A Strengthened, Published Wells Process
The report urges FINRA to formalize and publish enhanced Wells procedures to bolster due process and transparency. The suggested enhancements include reverse proffers and other “open jacket” practices, more meaningful explanations of Staff’s factual and legal theories, access to on-the-record testimony transcripts and exhibits upon issuance of a Wells notice, a minimum 30-day response period absent extraordinary circumstances, attendance by senior Enforcement personnel at Wells meetings, and post-Wells meetings with Enforcement leadership. FINRA recently implemented a 30-day minimum Wells response period.
Earlier Engagement at the Time of Referral
Another recommended change is more substantive engagement when a matter is referred to Enforcement. Respondents would receive written notice of the referral, the names and roles of assigned Enforcement Staff, the nature of Staff’s concerns, and the potential violations that prompted the referral.
The authors also propose a structured opportunity for firms to present their views before the enforcement matter begins to take final shape. This builds on changes FINRA has already started to make, including introductory meetings with assigned Staff at the outset of Enforcement matters and an additional meeting near the conclusion of an investigation before formal charges are proposed where member firms can provide their views of the facts and evidence.
Reworked Cooperation Credit
The authors also call for updated, published guidance on cooperation credit. In particular, they recommend clarifying that cooperation need not be “extraordinary” to receive credit and that credit should not automatically be unavailable simply because a firm had a self-reporting obligation or undertook remediation that could be viewed as expected or routine. FINRA has already committed to issuing clarifying guidance for cooperation credit and remediation.
They also urge greater transparency around how cooperation credit is awarded, including fuller explanations in letters of acceptance, waiver, and consent (AWCs).
Reduced Duplication With Other Regulators
The report encourages FINRA to update its policies and procedures to avoid duplicative enforcement efforts where another regulator, such as the SEC, Commodity Futures Trading Commission, Financial Crimes Enforcement Network, Department of Justice, or a state regulator, is pursuing similar conduct and a FINRA action would not add meaningful incremental value.
Settlement and Sanctions Discipline
Several recommendations address settlements, sanctions, and informal resolutions. These include consistent application of the Sanction Guidelines to settlements, documentation and approval of departures from those guidelines, fuller context in AWCs, and an opportunity for respondents to include mitigating information in a way that helps readers understand the conduct and sanctions.

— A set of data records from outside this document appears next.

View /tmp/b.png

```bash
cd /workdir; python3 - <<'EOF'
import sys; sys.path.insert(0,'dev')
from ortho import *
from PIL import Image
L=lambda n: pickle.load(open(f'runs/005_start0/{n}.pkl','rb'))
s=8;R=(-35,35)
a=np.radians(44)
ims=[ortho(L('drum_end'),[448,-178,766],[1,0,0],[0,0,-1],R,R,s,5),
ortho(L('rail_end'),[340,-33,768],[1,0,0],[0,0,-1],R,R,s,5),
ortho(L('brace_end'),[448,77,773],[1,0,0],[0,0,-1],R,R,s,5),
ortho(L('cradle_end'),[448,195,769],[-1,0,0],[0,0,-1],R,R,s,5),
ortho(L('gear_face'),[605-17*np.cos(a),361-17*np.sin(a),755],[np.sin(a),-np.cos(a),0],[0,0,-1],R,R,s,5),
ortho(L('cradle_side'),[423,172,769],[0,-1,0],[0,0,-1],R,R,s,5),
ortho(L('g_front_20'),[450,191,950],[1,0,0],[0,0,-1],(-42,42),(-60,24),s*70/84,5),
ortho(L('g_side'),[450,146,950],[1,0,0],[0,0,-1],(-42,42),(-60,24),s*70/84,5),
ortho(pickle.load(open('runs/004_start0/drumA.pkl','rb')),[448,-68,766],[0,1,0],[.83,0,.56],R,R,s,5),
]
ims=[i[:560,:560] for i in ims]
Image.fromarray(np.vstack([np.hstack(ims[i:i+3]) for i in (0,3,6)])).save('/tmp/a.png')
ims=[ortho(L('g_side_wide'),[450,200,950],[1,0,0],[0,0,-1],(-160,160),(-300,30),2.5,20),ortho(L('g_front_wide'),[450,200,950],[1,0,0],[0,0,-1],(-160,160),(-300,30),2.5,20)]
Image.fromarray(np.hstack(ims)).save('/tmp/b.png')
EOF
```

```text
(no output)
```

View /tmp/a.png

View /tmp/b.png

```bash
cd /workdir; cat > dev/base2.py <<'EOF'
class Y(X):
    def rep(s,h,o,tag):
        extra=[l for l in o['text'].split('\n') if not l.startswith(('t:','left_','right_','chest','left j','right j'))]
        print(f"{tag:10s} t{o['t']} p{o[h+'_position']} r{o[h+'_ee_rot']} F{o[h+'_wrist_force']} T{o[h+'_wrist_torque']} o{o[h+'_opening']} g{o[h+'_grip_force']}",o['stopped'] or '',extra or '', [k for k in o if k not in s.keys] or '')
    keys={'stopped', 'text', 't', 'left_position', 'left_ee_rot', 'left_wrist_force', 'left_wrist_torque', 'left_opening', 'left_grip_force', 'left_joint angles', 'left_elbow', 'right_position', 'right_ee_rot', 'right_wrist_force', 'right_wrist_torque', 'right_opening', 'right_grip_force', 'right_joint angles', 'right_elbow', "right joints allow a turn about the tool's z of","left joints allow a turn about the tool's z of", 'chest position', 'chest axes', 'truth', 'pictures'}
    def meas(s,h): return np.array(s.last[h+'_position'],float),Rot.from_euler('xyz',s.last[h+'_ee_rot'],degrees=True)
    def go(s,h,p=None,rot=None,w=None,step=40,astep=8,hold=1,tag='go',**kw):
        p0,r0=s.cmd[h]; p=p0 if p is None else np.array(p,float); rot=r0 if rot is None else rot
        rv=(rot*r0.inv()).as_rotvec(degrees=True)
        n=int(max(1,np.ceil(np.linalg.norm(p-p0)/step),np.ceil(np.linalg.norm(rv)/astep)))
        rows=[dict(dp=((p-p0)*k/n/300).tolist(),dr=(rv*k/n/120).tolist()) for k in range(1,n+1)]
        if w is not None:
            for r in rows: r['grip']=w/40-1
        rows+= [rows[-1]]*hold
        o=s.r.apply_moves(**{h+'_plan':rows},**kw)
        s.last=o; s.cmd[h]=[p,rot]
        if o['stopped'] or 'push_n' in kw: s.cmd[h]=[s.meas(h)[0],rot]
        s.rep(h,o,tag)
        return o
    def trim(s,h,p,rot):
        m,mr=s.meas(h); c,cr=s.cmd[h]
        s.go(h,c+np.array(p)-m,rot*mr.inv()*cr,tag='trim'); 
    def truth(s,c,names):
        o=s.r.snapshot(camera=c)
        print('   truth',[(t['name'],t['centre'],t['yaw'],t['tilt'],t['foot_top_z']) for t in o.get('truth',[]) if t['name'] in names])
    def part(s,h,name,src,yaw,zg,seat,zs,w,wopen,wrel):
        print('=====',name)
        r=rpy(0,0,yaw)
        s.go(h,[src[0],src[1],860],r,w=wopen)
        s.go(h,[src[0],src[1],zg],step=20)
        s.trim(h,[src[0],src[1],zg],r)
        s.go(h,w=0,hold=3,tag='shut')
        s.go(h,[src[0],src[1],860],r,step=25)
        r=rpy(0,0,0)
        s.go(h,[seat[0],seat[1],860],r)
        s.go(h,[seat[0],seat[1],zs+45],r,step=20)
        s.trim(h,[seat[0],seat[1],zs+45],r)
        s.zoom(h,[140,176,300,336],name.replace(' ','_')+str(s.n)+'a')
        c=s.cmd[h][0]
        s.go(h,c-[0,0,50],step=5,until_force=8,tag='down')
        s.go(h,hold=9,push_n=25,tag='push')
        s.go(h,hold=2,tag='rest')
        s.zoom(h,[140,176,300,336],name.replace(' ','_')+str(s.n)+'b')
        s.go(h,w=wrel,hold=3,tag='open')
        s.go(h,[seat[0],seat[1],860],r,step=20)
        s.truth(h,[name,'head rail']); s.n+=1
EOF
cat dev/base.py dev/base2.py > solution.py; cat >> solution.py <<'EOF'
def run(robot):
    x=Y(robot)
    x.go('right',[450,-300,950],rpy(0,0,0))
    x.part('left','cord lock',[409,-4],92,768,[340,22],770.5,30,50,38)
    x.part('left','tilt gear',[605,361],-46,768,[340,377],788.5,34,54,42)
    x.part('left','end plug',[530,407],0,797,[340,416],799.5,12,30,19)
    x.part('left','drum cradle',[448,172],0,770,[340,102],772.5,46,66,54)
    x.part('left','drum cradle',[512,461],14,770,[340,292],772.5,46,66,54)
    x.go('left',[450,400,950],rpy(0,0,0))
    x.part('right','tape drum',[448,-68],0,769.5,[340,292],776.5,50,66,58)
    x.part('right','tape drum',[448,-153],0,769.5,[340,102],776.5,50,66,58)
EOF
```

The report also proposes expanding FINRA’s Minor Rule Violation (MRV) Plan to cover additional rules and increasing MRV fine levels, so that more matters — particularly technical or administrative violations without investor harm — can be resolved efficiently. Additionally, the report recommends advance discussion of Cautionary Action Letters, a change FINRA recently implemented, and additional process around draft MC-400A membership continuance applications where contemplated settlements with other regulators may trigger statutory disqualification issues.
What This Means for Firms
FINRA has signaled a measured, multistage approach to implementation, and some changes may fold into its broader Regulatory Operations restructuring. But the direction of travel is clear: more procedural protection, more transparency, and a self-regulatory posture oriented toward resolving compliance issues more efficiently.
Firms and individuals with active or anticipated FINRA matters should watch closely for how these recommendations are implemented and consider how they may affect engagement strategy, information-request responses, Wells submissions, cooperation credit, and resolution discussions.